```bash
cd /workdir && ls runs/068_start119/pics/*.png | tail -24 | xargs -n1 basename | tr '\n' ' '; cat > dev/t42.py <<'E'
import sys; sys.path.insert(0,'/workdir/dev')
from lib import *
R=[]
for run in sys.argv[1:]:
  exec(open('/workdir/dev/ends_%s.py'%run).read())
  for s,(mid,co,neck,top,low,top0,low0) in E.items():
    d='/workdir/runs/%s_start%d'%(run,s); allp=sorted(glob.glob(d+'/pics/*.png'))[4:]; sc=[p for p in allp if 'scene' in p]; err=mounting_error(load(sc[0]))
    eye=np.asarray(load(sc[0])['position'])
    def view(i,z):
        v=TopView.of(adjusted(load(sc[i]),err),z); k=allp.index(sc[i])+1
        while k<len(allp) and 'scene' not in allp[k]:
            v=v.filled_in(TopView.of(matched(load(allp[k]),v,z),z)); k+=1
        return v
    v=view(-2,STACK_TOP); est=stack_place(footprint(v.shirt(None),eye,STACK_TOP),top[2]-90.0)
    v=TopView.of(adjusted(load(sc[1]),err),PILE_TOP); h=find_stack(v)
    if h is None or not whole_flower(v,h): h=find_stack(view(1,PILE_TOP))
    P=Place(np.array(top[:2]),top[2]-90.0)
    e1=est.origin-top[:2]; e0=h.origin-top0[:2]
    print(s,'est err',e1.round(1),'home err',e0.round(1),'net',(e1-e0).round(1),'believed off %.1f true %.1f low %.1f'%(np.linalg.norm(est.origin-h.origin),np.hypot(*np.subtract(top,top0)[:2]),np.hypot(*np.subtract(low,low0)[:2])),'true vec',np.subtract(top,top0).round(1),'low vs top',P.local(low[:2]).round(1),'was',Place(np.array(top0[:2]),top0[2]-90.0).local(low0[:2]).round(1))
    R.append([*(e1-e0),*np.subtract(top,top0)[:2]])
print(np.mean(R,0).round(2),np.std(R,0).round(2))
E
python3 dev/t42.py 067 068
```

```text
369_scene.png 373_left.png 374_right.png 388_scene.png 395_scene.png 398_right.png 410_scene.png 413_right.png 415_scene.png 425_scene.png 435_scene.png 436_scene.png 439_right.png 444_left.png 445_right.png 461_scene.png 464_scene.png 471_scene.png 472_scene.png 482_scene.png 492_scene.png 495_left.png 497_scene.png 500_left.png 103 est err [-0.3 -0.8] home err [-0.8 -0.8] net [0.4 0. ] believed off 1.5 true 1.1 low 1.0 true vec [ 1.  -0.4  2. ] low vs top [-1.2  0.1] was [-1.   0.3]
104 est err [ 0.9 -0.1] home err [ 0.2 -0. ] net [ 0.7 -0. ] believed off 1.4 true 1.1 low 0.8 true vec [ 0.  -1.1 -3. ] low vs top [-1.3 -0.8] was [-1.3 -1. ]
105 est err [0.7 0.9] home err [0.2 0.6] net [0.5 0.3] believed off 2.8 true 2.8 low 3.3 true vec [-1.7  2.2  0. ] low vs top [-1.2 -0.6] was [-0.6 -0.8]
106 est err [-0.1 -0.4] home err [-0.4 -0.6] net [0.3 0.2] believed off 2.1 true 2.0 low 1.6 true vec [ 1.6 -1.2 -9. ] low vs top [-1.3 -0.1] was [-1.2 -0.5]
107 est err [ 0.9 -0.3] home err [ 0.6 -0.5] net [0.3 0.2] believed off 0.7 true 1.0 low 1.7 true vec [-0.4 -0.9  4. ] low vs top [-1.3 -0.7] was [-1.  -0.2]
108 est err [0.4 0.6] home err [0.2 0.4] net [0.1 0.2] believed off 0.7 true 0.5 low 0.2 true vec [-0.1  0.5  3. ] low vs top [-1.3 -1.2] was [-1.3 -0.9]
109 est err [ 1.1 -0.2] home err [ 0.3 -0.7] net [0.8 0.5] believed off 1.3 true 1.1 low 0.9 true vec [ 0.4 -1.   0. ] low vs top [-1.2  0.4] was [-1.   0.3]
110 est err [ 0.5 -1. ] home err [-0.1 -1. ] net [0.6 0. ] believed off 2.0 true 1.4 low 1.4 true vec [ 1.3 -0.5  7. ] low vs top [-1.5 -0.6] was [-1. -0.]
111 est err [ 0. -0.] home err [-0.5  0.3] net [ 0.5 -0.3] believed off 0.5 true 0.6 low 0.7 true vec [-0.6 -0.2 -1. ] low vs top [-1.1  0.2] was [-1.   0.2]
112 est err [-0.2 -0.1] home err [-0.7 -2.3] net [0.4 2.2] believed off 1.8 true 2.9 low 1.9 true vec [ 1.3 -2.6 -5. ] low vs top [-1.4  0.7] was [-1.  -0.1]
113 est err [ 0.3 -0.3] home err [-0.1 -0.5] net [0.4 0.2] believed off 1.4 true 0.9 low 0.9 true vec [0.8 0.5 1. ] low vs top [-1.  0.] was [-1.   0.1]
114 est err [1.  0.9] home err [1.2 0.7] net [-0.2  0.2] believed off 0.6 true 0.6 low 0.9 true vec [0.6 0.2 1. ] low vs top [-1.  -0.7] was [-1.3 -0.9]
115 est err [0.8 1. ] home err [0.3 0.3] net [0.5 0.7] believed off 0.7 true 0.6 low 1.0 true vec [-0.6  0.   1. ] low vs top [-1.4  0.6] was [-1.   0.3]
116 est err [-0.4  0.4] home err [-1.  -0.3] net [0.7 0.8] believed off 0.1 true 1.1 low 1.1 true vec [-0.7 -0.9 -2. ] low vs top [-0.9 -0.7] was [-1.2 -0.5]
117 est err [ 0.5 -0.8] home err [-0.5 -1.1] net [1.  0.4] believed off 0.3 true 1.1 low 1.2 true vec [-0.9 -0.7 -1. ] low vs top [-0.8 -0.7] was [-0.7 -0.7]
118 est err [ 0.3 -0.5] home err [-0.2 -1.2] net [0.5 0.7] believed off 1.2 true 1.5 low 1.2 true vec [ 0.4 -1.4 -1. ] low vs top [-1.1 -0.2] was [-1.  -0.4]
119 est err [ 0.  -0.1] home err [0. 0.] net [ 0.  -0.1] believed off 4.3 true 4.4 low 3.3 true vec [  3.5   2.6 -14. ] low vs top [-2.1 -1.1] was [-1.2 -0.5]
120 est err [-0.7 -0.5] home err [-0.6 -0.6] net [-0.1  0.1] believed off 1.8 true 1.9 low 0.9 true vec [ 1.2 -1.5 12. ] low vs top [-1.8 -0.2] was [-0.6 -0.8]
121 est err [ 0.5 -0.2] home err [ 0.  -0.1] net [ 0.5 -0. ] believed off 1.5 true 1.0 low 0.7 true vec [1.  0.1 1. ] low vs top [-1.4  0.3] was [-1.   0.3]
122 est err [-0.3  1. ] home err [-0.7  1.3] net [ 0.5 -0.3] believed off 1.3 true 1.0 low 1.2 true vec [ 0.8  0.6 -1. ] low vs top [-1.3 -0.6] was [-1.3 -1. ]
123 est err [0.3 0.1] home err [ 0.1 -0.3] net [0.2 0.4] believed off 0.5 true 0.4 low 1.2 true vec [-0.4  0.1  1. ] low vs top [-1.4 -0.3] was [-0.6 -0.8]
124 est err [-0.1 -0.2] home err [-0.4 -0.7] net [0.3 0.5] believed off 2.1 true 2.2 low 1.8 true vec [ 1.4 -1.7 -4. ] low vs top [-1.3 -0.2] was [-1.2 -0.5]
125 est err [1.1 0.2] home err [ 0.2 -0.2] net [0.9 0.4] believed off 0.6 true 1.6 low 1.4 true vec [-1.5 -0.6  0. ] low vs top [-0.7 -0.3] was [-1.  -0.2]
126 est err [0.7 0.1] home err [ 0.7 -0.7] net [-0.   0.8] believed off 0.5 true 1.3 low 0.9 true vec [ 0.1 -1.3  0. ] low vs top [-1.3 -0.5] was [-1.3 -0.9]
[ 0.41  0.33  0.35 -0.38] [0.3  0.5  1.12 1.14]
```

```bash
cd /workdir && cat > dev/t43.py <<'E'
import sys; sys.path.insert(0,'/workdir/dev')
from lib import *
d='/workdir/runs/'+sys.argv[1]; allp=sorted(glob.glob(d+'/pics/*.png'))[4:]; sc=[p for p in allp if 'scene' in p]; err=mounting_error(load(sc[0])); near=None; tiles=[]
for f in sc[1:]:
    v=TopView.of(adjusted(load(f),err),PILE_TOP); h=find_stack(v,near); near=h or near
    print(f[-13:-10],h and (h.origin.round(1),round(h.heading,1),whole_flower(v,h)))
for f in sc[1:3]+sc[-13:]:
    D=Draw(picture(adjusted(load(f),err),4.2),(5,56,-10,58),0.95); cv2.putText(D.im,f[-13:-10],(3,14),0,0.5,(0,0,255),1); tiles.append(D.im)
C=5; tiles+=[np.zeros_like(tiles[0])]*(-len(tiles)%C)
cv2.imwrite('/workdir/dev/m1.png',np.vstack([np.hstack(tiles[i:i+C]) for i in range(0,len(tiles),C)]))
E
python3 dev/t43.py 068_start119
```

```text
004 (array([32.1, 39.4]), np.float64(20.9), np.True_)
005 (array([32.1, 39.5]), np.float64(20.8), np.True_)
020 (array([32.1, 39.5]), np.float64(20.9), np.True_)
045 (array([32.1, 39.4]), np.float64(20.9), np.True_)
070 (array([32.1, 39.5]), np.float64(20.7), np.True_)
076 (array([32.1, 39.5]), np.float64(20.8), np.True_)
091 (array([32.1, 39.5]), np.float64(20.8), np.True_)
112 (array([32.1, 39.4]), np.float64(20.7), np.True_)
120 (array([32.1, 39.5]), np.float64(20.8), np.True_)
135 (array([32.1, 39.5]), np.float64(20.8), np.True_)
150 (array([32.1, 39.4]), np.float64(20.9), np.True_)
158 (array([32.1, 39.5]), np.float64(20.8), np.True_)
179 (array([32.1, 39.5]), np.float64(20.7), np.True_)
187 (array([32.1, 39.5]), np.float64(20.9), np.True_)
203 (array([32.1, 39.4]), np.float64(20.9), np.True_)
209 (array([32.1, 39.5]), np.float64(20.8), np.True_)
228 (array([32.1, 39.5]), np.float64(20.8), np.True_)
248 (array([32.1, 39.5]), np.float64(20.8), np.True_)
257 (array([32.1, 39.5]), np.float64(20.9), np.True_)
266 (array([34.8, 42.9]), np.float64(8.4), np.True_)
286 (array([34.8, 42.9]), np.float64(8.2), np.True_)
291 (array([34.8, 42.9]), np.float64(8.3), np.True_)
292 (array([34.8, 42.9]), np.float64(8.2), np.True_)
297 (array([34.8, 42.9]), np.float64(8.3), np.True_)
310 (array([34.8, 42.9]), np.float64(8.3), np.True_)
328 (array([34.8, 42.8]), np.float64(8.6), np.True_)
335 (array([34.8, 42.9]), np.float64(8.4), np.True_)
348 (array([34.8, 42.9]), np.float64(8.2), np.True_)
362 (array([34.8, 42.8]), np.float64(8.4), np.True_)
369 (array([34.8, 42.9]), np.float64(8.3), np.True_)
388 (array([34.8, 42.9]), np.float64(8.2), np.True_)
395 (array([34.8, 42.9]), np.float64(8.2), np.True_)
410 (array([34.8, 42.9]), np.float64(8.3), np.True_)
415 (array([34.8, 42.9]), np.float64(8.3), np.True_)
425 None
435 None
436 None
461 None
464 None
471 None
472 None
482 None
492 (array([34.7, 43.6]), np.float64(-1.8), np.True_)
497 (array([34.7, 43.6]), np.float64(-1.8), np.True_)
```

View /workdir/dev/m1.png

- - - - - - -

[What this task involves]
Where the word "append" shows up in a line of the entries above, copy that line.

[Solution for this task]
    R.append([*(e1-e0),*np.subtract(top,top0)[:2]])
    D=Draw(picture(adjusted(load(f),err),4.2),(5,56,-10,58),0.95); cv2.putText(D.im,f[-13:-10],(3,14),0,0.5,(0,0,255),1); tiles.append(D.im)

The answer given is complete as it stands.